For the image track, we implemented a Residual Neural Network (ResNet) architecture, a derivative of the basic convolutional neural network on a range of image classification tasks. This network was trained on ImageNet, an extremely common dataset for image classification, and will be used in conjunction with a dataset for tumor classification such as that of Panigrahi (2021) and Sarta (2020). Coined by He et al. (2015), ResNet addresses the issues of neural networks’ degradation, where training and evaluation losses spike and lose predictability as a model’s depth passes a certain point. The proposed solution consists of identity mapping, whereby layers pass their outputs to a mapping function that performs one of two actions: it may shortcut part of the input to be recombined at a deeper layer (discussed in Hochreiter et al., 1997), or it may utilize a nonlinear function which asymptotically approximated the use of multiple linear layers at once (introduced in Jégou et al., 2012). This development allows deep neural networks to have no worse loss than shallow ones of appropriate depth.

ResNet showed that model degradation could be overcome, thereby rendering deep neural networks much more feasible and revolutionizing the field. With its proposal came the ability for a model to reliably maintain hundreds and even thousands of layers. The uptick in depth that ResNet caused is exactly what makes it a perfect candidate for analysis — such complexity is necessarily harder to explain and will hopefully allow the three methods to highlight specifically their strengths and weaknesses.

Our models

For the purposes of our project, we worked on PyTorch and ended up using two different versions of ResNet, which would allow us to classify images from two different datasets. These were as follows:

  1. Animals (cats and dogs specifically, from a variety of different breeds)
  2. MRI scans of brain tumors (total of 4 classes: glioma, meningioma, no tumor, and pituitary)

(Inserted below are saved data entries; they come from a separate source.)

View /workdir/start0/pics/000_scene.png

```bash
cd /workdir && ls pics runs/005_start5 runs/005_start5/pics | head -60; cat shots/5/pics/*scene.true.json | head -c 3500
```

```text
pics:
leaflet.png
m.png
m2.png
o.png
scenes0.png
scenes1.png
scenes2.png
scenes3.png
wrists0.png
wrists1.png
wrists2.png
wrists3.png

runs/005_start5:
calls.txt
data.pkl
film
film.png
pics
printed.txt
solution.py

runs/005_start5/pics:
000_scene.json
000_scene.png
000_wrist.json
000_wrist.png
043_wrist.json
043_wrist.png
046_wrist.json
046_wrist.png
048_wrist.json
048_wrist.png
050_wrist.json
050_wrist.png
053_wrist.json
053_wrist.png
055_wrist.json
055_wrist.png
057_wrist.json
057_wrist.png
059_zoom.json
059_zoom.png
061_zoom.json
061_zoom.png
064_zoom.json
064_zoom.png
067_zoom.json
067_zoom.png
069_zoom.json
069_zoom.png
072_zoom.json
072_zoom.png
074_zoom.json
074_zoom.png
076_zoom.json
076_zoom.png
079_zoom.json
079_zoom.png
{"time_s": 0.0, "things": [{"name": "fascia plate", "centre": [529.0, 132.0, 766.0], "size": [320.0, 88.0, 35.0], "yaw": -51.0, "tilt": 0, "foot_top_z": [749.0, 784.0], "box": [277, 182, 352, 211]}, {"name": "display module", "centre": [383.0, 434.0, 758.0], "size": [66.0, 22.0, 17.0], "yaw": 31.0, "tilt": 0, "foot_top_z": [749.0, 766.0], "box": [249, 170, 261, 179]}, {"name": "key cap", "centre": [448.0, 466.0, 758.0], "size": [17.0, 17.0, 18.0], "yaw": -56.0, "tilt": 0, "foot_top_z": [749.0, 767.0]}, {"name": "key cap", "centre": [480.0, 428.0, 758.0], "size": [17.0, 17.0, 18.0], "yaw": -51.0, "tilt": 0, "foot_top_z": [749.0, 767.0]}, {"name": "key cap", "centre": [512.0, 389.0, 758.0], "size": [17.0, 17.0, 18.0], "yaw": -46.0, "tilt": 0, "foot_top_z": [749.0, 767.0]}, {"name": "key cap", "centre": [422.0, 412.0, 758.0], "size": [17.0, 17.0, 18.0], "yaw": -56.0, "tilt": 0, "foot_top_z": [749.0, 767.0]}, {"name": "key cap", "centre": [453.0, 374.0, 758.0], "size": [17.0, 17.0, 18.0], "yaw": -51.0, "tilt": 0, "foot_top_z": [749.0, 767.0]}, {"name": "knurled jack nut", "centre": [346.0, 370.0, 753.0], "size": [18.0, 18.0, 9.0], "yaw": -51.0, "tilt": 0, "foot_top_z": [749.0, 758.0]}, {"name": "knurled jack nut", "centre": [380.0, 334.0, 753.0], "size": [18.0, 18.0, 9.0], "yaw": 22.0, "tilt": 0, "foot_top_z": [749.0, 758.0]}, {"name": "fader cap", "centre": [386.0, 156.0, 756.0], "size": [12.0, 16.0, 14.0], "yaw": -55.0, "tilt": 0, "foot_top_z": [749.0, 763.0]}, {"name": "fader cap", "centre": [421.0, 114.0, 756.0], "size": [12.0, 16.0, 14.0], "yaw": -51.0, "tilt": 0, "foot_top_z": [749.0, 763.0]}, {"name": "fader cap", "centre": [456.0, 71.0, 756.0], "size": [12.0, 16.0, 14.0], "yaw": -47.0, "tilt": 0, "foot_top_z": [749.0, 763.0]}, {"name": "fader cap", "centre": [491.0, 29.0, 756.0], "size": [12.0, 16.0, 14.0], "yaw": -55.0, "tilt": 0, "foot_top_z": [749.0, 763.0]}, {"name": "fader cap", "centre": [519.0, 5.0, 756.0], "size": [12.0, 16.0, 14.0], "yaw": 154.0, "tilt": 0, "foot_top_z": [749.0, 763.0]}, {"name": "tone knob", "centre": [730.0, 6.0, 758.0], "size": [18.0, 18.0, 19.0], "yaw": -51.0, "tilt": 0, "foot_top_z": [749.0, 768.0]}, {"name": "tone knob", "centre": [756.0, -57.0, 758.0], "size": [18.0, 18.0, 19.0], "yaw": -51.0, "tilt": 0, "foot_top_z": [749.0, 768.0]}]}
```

We chose the Animals dataset due to the widespread availability of cats/dogs image sets, and the images of cute animals were likely to entice participants for our user study. As for the Tumors dataset, this was done primarily due to the existence of prior research into tumor classification, which reveals XAI's utility in the medical field.

Animals

For Animals dataset, we decided to use the pre-trained version of ResNet18, which was trained on millions of images from the ImageNet database, each labeled from a large selection of different classes. While these were not limited to just cats and dogs, ImageNet itself includes a wide variety of cat and dog breeds within its list of classes, meaning it would correctly recognize either a cat or a dog from our dataset roughly 94% of the time (according to our tests).

The way we obtained the pre-trained weights for the model was simple, and could be done in two lines of code:

from torchvision import models

pretrained_weights = models.ResNet18_Weights.IMAGENET1K_V1
model_animals = models.resnet18(weights=pretrained_weights)

With this neural network in place, we are ready to classify any cat or dog that we choose!

Tumors

Obtaining our model for the Tumors dataset proved a little trickier, as unlike with cats and dogs, ImageNet does not contain MRI scans of brain tumors. Thus, we had to train ResNet model ourselves, using the images and 4 classes from the tumors dataset.

from torch.utils.data import DataLoader
train_tumor_loader = DataLoader(train_tumor_data, shuffle=True) # train_tumor_data was obtained using torchvision.datasets.ImageFolder()

model_mri = models.resnet18(progress=True)
optimizer = optim.Adam(model_mri.parameters(), lr=1e-3)
criterion = nn.CrossEntropyLoss()
model_mri.fc = nn.Sequential(nn.Linear(2048, 512),
                                 nn.ReLU(),
                                 nn.Dropout(0.2),
                                 nn.Linear(512, 10),
                                 nn.LogSoftmax(dim=1))

# train the model
epochs = 20
for epoch in range(epochs):
    for step, (x, y) in enumerate(train_tumor_loader):
        model_mri.train()
        logits = model_mri(x)
        loss = criterion(logits, y)

        optimizer.zero_grad()
        loss.backward()
        optimizer.step()

With the model trained, we are also ready to classify MRI scans of brain tumors.